Wednesday, June 17, 2026

Japan's real interest rate remains negative... no yen carry trade unwinding

Input
2026-06-17 07:25:18
Updated
2026-06-17 07:25:18
[Tokyo = AP/Newsis] The Bank of Japan (BOJ), Japan's central bank, raised its benchmark interest rate by 0.25 percentage point on the 16th, six months after its previous increase. The photo shows the BOJ headquarters in Tokyo on July 29, 2022. 2026.06.16. /Photo = Newsis

[Tokyo = Reporter Seo Hye-jin] The Bank of Japan (BOJ) raised its benchmark interest rate from 0.75% to 1.0% on the 16th, opening a '1% interest rate era' for the first time in 31 years. Yet financial markets remained calmer than expected.
Inflationary pressure driven by rising oil prices from the Middle East and a weaker yen was a key factor behind the policy decision. However, the feared 'yen carry trade unwinding' did not materialize clearly. Instead, relief over the easing of policy uncertainty helped sustain demand for risk assets.
■ BOJ puts the spotlight on inflation risks
At its Monetary Policy Meeting that day, the BOJ decided to raise rates, judging that inflation risks were greater than the risk of an economic slowdown. Shinichi Uchida, BOJ deputy governor, said at a press conference, "Price pass-through among companies is progressing faster than expected, and it could spread to overall consumer prices in the future," adding that "there is a risk that underlying inflation will exceed the 2% target."
He also said downside risks to the economy had eased, explaining that energy subsidies and diversification of raw material sourcing were helping absorb the shock.
In the market, the move was seen less as the start of a full tightening cycle and more as a gradual normalization from a long-running ultra-low-rate regime. Nihon Keizai Shimbun also noted that Japan is moving away from ultra-low interest rates, but its rates remain low compared with other major economies.
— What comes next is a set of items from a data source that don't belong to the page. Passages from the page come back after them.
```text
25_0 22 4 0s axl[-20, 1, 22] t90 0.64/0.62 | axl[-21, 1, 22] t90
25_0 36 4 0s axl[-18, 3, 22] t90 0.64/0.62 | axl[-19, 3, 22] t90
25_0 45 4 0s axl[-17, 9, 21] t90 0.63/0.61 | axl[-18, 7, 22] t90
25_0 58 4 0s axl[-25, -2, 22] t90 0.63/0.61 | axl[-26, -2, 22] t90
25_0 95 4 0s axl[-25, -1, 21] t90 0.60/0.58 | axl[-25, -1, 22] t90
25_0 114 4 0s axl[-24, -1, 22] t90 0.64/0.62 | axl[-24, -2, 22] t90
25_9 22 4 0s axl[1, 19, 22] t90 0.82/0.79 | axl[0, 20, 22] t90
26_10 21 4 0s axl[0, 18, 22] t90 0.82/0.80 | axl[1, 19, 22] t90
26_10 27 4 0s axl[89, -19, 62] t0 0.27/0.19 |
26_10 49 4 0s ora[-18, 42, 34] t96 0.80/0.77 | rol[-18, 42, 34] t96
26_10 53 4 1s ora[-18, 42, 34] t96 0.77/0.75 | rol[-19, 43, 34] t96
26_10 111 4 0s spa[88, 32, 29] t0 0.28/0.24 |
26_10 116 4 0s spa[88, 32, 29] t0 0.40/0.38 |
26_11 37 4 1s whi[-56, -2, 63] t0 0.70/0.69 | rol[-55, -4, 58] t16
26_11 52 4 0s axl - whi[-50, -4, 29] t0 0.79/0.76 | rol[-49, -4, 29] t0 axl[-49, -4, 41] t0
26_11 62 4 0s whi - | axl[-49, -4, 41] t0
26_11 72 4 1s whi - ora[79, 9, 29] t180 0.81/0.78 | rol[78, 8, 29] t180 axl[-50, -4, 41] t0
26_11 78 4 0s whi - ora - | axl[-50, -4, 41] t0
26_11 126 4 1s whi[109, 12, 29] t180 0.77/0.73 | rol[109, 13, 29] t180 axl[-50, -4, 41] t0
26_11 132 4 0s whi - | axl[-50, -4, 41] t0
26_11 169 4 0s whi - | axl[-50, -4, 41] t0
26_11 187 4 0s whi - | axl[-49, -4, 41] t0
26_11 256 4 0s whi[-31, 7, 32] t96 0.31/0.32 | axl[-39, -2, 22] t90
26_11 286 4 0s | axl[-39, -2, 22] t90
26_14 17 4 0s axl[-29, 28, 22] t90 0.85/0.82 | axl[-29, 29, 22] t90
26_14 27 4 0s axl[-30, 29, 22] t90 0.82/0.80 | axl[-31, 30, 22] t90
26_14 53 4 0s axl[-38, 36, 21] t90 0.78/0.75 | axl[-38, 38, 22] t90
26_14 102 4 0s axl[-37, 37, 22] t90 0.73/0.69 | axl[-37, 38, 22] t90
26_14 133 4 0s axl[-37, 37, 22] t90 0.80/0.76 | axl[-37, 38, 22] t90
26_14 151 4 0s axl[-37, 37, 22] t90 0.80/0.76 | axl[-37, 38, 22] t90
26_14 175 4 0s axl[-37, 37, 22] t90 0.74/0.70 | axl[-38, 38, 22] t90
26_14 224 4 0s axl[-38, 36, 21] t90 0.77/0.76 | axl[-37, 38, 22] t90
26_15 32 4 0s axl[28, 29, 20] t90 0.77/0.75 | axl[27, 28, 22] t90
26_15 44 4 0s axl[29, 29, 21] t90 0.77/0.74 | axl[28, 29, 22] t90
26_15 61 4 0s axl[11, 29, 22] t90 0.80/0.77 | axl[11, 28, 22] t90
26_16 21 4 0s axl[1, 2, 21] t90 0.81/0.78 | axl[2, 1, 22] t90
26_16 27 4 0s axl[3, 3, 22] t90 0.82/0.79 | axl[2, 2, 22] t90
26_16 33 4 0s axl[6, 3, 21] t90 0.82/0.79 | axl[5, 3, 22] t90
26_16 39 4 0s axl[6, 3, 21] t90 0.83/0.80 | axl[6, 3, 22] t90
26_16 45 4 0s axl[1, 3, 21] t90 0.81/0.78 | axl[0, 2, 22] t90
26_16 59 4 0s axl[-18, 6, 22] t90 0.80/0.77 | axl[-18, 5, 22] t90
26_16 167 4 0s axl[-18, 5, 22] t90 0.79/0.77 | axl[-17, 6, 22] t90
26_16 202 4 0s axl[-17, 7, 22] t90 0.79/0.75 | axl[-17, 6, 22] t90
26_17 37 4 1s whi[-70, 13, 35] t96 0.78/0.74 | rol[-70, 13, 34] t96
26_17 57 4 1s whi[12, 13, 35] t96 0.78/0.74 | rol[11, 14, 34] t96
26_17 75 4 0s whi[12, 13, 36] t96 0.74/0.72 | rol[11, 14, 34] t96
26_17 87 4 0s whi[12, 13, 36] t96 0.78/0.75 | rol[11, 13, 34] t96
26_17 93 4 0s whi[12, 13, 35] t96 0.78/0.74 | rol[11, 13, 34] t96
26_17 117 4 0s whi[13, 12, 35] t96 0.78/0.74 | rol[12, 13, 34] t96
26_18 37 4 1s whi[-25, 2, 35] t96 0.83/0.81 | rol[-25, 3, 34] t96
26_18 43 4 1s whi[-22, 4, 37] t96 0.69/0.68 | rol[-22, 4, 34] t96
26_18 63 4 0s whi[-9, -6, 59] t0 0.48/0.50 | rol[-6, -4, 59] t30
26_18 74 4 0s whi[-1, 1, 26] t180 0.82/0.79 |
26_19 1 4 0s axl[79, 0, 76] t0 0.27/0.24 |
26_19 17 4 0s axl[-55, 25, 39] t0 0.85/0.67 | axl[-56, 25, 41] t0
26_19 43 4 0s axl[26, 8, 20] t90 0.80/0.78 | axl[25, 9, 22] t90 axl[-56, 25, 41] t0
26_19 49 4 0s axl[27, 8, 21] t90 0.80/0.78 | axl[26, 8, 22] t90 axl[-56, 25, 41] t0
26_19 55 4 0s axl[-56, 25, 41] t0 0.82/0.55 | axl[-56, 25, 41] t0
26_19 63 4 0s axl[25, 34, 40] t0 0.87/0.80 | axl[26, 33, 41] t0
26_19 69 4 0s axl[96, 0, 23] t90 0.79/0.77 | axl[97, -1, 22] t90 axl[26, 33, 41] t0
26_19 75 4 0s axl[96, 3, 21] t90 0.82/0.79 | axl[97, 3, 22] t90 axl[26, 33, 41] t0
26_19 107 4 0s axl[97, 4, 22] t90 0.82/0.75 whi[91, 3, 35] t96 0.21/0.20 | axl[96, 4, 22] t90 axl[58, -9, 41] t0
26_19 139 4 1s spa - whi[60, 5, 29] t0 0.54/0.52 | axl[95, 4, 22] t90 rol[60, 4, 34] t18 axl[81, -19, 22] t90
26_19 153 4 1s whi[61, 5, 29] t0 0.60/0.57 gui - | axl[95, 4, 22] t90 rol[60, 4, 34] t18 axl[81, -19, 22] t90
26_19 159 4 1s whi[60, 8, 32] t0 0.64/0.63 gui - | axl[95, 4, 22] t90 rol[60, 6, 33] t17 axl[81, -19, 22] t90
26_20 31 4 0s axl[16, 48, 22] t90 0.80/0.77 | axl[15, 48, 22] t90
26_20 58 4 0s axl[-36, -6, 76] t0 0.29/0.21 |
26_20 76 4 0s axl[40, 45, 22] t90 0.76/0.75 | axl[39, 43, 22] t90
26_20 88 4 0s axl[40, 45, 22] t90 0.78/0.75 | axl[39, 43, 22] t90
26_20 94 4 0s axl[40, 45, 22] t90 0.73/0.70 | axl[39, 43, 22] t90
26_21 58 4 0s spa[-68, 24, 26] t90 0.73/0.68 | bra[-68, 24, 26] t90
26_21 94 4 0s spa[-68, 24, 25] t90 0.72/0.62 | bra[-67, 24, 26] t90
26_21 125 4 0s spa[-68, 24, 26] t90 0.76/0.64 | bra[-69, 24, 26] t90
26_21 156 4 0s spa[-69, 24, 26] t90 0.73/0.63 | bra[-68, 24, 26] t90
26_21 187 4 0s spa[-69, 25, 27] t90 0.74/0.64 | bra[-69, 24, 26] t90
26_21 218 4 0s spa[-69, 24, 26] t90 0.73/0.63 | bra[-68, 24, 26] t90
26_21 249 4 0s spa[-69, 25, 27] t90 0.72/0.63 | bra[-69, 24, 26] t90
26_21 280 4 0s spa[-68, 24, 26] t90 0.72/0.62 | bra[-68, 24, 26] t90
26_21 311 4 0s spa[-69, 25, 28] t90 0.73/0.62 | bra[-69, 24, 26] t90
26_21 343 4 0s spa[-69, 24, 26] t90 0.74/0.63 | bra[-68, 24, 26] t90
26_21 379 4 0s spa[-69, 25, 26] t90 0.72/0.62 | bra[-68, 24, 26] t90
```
Analysts also pointed out that the BOJ has not yet reached the lower end of its estimated neutral rate range of 1.1% to 2.5%, leaving room for further hikes.
In its statement, the BOJ said it would continue to raise the policy rate and adjust the degree of monetary easing in line with economic, price, and financial conditions. Deputy Governor Uchida also reaffirmed the central bank's gradual hiking stance, saying, "Financial conditions remain accommodative." He added, "The pace and final rate level will be adjusted while watching developments in the Middle East and inflation trends," underscoring a cautious approach.
■ Negative real rates and the U.S.-Japan rate gap remain a constraint
The rate hike had only a limited impact on the foreign exchange market. In Tokyo trading, the USD/JPY exchange rate moved in the low 160-yen range, extending the yen's weakness. Right after the announcement, selling pressure on the yen actually intensified.
A key reason is that real interest rates remain in negative territory. Even though Japan's consumer price inflation has risen to the mid-2% range, the policy rate is only 1%, limiting the effect of tightening. The persistent gap with the U.S. policy rate, which stands at 3.50% to 3.75%, is also continuing to restrain yen strength.
This continues to support the environment for the yen carry trade. Investors still see value in borrowing cheap yen to invest in higher-yielding assets, so the rate hike did little to trigger unwinding pressure. Market participants also argue that much of the rate-hike path has already been priced in, and that Japan's absolute rate level remains among the lowest in the world.
The stock market took the meeting results as a positive sign because they were broadly in line with expectations, and it extended its gains. The Nikkei 225 Stock Average closed at 69,404.50, up 87.32 points, or 0.13%, from the previous session, setting a new all-time high. During the session, it also briefly topped 70,000 for the first time.